The biggest danger is the lack of barriers to prevent access to the water
If you have a pool, you should completely enclose it with a 4-foot-high fence on all sides, separating it from the house and yard. The fence should have self-closing and self-latching gates. The American Academy of Pediatrics says such fences prevent more than half of swimming pool drownings of young children.
The academy is now urging states and local municipalities to pass laws requiring all pools to have these fences. In fact, 69% of children younger than 5 who drowned were not expected to be at or in the pool at the time, according to the Consumer Product Safety Commission.
Bennett says she wished she had put up a pool fence. “We could’ve done more.”
Remove toys from pools after play
Bennett wonders whether her son was reaching for a toy in the pool and fell in. The group Water Safety USA, a consortium of nonprofits and governmental agencies, recommends that all toys be removed from bodies of water when they’re not being played with.
Parents, caregivers, older children and pool owners should learn CPR
Immediate resuscitation, even before the arrival of EMS personnel, “is the most effective means to improve outcomes in the event of a drowning incident,” the American Academy of Pediatrics says.
Learn swimming survival skills
Bennett says she enrolled Jackson in traditional parent-child swim lessons, but the training didn’t include key survival skills like how to roll onto the back and float.
The American Academy of Pediatrics recommends swim lessons for many children starting at age 1. The decision to start water-survival skills training or swim lessons at an early age “must be individualized on the basis of the child’s frequency of exposure to water, emotional maturity, physical and cognitive limitations and health concerns related to swimming pools.”
The academy says a swim program must ensure that children have basic water safety skills and give them respect for the water.
Children should learn how to tread water, float and stay by the shore or the side of the pool.
A study in the journal JAMA Pediatrics and Adolescent Medicine found formal swimming lessons reduced the likelihood of childhood drowning by 88%.
Wear a life jacket
The pediatrics group recommends that children always wear life jackets when boating or near bodies of water, including nonswimmers and children who know how to swim. More than two-thirds of all boating fatalities are from drownings, and 90% of those drowning victims were not wearing life jackets, according to the BoatUS Foundation.
Beware of pool drains
Teach your children never to play or swim near drains or suction outlets. The nonprofit Safe Kids Worldwide says there are serious dangers to drain entanglement and entrapment.

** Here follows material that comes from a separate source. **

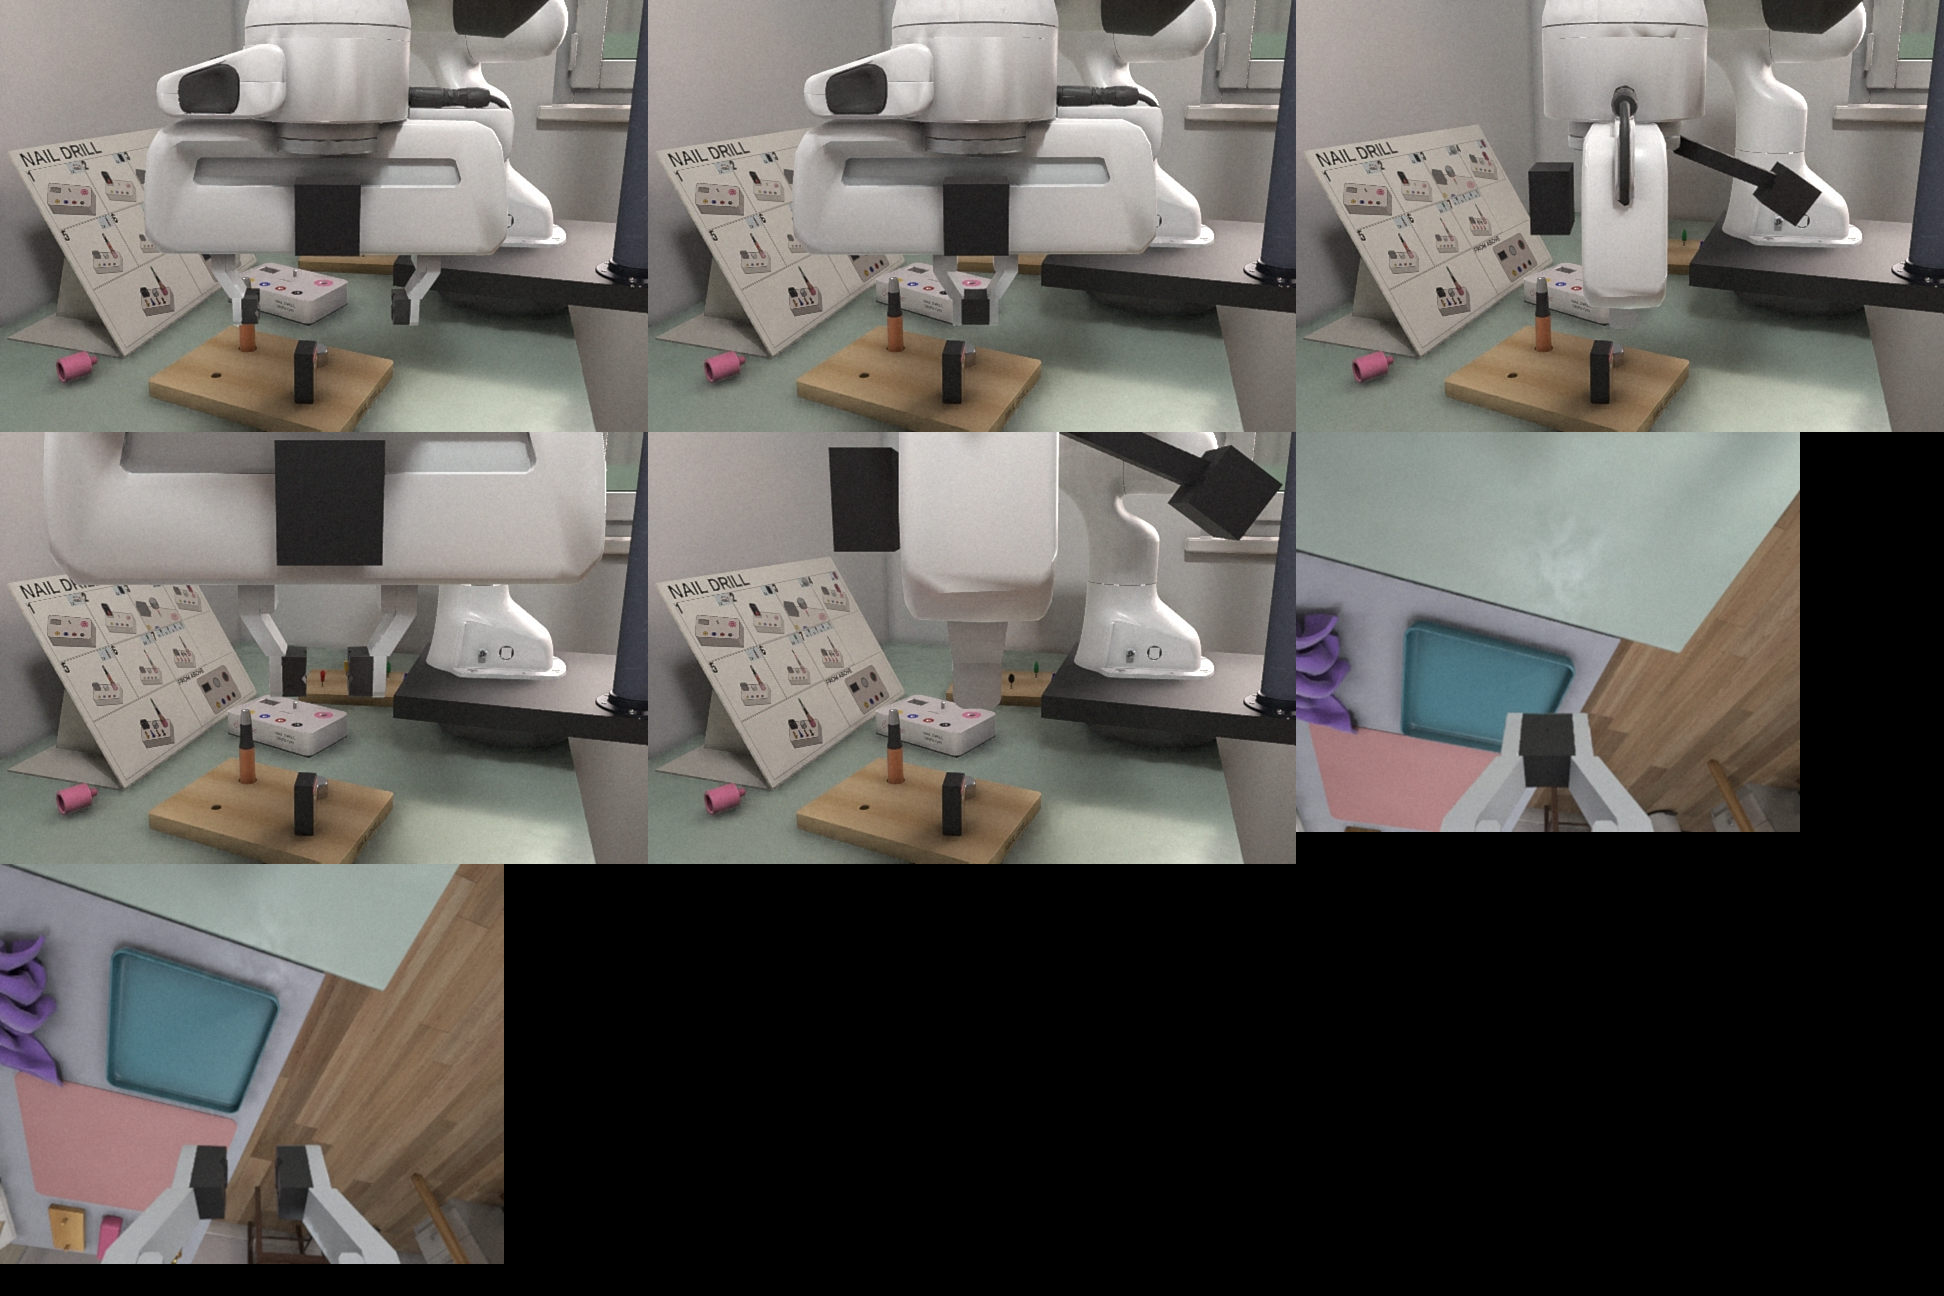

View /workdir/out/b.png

Spreading Jackson’s legacy
Bennett has made it her mission to spread the message of water safety. She lectures about what happened to her son. She’s created a pamphlet of swim safety tips now given out to families when babies are born at HCA Houston Healthcare, her employer. And she established a national parents’ group, Parents Preventing Childhood Drowning, to spread the word.
She hopes everyone will take these precautions in the name of her son, Jackson, who would’ve been 4½ this summer.
“I’ve already lost a part of my heart. We thought he was so special. There was just something about him. I thought he was going to be really important some day. This is how he’s going to be important: me speaking out.”